Türkiye'nin finansal, ekonomik ve turizm açısından önemli bir çekim merkezi haline geldiğini aktaran Büyükekşi, Fitch'in Türkiye'nin kredi notunu artırmasında ihracatın büyük bir katkısının olduğunu düşündüklerini dile getirdi.
Dünyada birçok ülkenin ekonomik krizle boğuşurken Türkiye'nin çok önemli bir başarının altına imza attığını vurgulayan Büyükekşi, Fitch'in bu kararını diğer derecelendirme kuruluşlarının da takip etmesi gerektiğini kaydetti.

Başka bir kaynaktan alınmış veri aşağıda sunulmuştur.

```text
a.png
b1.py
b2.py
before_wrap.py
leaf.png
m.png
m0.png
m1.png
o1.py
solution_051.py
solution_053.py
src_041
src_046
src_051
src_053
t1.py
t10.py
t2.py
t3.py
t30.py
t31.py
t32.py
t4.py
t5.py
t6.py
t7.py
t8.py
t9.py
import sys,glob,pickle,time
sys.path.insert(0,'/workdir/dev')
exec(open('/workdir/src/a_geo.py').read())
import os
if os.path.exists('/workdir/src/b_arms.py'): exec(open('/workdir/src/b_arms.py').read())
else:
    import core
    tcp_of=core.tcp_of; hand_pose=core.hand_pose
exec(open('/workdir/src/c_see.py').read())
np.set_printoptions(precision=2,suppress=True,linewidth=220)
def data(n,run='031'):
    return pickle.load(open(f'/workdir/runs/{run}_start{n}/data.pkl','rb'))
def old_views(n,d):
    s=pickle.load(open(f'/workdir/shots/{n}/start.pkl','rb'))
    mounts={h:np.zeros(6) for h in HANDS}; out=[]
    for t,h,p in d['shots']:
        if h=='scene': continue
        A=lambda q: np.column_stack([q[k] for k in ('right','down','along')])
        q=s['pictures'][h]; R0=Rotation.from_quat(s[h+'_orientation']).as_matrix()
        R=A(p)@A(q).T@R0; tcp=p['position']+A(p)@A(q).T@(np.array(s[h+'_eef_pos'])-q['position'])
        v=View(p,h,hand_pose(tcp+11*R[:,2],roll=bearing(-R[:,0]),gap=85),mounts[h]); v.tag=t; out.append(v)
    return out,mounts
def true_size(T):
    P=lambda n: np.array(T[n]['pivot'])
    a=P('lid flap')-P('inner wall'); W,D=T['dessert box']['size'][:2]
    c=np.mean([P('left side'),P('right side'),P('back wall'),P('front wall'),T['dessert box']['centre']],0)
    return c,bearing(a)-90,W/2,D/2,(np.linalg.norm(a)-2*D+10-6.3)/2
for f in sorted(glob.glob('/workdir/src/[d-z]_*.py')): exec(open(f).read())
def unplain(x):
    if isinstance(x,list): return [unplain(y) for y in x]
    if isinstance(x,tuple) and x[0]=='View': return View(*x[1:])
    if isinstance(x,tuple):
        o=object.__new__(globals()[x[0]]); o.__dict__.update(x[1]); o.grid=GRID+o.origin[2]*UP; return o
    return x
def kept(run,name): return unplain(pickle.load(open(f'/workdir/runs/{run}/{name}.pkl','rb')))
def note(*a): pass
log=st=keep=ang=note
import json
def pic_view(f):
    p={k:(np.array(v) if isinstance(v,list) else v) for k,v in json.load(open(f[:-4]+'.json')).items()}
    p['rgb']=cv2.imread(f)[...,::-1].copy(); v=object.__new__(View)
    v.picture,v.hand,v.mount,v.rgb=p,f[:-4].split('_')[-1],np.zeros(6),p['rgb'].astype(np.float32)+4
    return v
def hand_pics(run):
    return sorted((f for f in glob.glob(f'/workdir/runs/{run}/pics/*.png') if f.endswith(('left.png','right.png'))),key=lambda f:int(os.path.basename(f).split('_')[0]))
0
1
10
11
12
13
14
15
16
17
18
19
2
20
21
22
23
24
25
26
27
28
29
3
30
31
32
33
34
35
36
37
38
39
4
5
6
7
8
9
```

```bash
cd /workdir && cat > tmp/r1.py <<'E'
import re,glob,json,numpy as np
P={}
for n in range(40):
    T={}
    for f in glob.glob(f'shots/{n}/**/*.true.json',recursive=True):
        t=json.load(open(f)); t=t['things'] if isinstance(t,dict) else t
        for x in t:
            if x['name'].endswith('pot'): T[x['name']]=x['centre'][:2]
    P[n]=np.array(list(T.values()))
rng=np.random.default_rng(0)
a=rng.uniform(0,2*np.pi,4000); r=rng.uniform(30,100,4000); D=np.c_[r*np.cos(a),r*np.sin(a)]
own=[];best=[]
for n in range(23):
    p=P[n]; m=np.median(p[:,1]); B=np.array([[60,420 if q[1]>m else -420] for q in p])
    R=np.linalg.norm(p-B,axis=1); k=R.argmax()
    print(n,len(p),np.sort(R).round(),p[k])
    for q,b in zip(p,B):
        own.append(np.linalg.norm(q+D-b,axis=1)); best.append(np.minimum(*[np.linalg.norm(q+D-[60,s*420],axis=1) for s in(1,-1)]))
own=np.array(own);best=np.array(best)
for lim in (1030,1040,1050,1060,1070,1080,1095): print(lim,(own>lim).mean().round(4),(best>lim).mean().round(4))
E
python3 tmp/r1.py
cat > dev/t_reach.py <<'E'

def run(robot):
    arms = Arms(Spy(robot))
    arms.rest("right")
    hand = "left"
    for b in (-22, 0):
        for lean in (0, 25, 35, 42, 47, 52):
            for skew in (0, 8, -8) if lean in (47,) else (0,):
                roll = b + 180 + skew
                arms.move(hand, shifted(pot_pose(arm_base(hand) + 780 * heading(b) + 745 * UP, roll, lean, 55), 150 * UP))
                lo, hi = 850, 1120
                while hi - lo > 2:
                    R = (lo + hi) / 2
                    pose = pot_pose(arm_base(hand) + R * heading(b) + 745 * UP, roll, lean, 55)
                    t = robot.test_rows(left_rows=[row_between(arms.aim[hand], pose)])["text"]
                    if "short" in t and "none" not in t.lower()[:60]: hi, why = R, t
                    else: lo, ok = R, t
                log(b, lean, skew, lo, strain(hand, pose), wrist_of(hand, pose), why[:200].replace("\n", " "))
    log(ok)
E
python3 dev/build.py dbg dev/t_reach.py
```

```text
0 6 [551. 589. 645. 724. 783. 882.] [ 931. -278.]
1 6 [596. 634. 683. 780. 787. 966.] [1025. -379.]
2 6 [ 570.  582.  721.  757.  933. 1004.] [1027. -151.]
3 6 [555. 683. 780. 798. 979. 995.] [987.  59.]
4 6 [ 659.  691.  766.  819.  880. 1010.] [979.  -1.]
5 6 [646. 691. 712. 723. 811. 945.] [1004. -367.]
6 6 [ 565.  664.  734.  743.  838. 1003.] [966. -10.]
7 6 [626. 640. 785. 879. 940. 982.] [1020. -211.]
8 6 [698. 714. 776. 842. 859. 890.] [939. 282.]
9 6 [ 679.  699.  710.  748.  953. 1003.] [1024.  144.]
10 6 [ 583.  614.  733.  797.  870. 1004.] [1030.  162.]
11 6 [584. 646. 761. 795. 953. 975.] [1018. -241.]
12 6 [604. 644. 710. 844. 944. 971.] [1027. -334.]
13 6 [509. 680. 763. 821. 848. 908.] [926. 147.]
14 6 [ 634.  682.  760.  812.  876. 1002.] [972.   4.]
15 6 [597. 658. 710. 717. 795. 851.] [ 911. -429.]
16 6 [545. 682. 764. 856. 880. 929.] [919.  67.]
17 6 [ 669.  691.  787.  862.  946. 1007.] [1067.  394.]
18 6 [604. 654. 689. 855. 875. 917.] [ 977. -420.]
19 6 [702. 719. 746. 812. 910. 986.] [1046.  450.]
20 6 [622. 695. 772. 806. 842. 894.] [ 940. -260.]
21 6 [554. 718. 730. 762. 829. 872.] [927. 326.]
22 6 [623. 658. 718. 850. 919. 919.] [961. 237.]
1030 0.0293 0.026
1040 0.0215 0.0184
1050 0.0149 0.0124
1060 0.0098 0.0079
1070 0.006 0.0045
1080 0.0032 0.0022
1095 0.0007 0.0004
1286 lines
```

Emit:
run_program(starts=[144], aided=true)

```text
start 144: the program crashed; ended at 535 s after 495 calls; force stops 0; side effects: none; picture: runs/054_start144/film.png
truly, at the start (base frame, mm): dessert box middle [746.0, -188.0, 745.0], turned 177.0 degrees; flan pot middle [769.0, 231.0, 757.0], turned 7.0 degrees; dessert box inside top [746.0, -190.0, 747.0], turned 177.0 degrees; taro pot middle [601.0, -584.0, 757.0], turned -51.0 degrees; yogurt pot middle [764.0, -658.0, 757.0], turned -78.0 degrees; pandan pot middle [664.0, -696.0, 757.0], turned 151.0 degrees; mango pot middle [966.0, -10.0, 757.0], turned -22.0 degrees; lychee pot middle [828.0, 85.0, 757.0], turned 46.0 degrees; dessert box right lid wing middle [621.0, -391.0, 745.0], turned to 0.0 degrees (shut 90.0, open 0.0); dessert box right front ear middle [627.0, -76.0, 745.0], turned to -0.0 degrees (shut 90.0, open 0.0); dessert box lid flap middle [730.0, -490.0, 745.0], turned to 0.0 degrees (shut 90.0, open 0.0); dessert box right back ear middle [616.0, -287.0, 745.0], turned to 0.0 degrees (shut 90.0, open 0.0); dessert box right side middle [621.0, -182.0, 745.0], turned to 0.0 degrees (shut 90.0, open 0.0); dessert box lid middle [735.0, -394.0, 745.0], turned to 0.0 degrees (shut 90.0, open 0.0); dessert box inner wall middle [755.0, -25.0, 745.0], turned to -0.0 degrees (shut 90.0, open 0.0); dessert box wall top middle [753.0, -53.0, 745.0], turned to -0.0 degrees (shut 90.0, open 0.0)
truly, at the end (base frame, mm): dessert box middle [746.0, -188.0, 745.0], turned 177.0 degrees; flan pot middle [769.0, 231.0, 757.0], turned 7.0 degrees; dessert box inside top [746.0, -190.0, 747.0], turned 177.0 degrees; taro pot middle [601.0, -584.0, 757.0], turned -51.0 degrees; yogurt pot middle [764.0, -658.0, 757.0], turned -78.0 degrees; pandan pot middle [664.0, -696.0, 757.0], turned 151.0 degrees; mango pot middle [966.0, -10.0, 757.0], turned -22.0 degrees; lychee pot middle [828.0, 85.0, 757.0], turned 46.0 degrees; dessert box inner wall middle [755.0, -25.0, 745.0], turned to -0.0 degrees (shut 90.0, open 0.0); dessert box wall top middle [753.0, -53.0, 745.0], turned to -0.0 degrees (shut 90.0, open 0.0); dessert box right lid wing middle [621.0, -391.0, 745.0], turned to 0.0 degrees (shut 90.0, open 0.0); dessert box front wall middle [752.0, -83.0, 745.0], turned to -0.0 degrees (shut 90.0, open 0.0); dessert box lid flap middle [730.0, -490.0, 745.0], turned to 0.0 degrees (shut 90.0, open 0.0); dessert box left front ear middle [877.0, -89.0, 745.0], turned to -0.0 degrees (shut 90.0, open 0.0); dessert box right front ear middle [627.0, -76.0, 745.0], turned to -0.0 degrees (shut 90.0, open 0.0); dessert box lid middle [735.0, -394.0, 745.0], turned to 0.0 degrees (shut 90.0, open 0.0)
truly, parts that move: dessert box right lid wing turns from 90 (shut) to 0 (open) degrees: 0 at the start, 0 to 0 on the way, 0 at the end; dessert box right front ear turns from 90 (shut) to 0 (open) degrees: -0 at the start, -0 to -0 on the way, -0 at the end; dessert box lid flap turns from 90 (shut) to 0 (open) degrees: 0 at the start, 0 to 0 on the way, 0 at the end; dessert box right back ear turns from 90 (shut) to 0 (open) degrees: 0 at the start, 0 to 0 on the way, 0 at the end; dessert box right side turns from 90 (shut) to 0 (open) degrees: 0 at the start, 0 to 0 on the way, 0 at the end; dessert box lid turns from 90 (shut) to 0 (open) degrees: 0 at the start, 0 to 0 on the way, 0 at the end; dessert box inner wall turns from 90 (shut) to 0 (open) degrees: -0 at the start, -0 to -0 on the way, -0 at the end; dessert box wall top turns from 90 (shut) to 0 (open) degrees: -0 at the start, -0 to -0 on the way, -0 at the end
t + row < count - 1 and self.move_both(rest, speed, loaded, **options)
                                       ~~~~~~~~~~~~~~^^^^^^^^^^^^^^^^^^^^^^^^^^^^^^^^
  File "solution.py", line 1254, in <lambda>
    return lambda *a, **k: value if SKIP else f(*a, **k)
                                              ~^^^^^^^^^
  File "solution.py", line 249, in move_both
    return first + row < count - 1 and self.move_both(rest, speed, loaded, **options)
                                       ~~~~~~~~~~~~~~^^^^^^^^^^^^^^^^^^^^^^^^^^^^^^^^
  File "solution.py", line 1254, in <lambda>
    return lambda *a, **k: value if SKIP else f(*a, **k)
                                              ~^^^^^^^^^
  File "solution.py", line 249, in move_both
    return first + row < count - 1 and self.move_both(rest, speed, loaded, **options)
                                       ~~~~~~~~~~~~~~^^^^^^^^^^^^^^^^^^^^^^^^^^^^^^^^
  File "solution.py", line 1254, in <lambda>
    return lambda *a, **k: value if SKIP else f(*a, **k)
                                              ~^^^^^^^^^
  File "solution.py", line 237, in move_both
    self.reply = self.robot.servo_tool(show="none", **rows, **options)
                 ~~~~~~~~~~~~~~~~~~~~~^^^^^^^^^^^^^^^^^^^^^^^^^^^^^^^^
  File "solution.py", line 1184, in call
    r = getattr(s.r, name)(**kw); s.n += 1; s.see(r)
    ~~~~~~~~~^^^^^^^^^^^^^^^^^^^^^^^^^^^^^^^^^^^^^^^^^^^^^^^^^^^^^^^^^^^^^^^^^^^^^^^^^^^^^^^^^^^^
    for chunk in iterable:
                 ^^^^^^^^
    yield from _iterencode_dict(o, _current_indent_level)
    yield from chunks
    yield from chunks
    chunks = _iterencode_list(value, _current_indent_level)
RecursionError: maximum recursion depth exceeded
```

Bu yılın 10 ayında Türkiye'nin ihracatının yüzde 12 arttığı bilgisini veren Büyükekşi, sözlerine şöyle devam etti:
''Alternatif ihracat pazarlarında çok önemli gelişmeler var. İlk 10 ayda Afrika'ya ihracatımız yüzde 29, Amerika'ya ise yüzde 26 artış gösterdi. Bunda yurt dışı gezilerinin çok büyük katkısı var. Her yıl 45 ülkeye ziyaret gerçekleştirdik. Şu anda bunların meyvelerini yiyoruz. Bizim 'Gidemediğiniz yer, sizin değildir' diye bir atasözümüz var. Gitmek nasıl olacak- Buradaki en büyük avantajlarımızdan bir tanesi de THY. THY, bundan birkaç yıl önce Afrika'da sadece 3-5 ülkeye uçuş gerçekleştirirken, şu anda 30'a yakın uçuş gerçekleştiriyor, sadece Afrika'daki ülkelere. Gerek Amerika, gerekse Asya'daki yeni hat açışları ile bizim ihracatımıza önemli katkılarda bulundular. Burada önemli olan şey şu; hiçbir şey tesadüf değil. Son derece başarılı bir çalışmanın ürünü. 2023'te 500 milyar dolarlık ihracat hedefiyle ilgili Harvard Üniversitesi'nden Robert Kaplan'ın 'Balanced scorecard' metodolojini kendimize örnek alalım. Robert Kaplan'ın şirketi ile 2 yıl bir çalışma yaptık, 500 milyar dolarlık hedefe ulaşılması için neler yapmak lazım diye. Bu metodolojinin asıl can damarı şu; 'Ölçmediğinize yönelemezsiniz'. Türkiye'de ilk defa bir STK bu çalışmayı yaptı. Ekonomi Koordinasyon Kurulu ile toplantı yaptık ve Sayın Başbakan bu çalışmayı çok beğendi. Başbakan bunu büyüme programına koydu ve aynısını uygulayacağını söyledi. Bu projeyi daha sonra CHP ve MHP'ye de anlattık. Başbakanımız 8 bakanın imzasıyla yaptığımız çalışmayı Resmi Gazete'de yayımladılar.''
-''7 ayrı sektörümüzde proje Ar-Ge çalışmaları yaptık''-
2001'deki krizin ardından Yatırım Ortamını İyileştirme Koordinasyon Kurulu oluşturulduğunu, bu toplantıların hükümetler değişse bile ilgili bakanlığın nezdinde her yıl yapıldığını anımsatan Büyükekşi, yaptıkları çalışmalarla 28 strateji, 48 ölçüt ve 150 eylem planı hazırlandığını ifade etti.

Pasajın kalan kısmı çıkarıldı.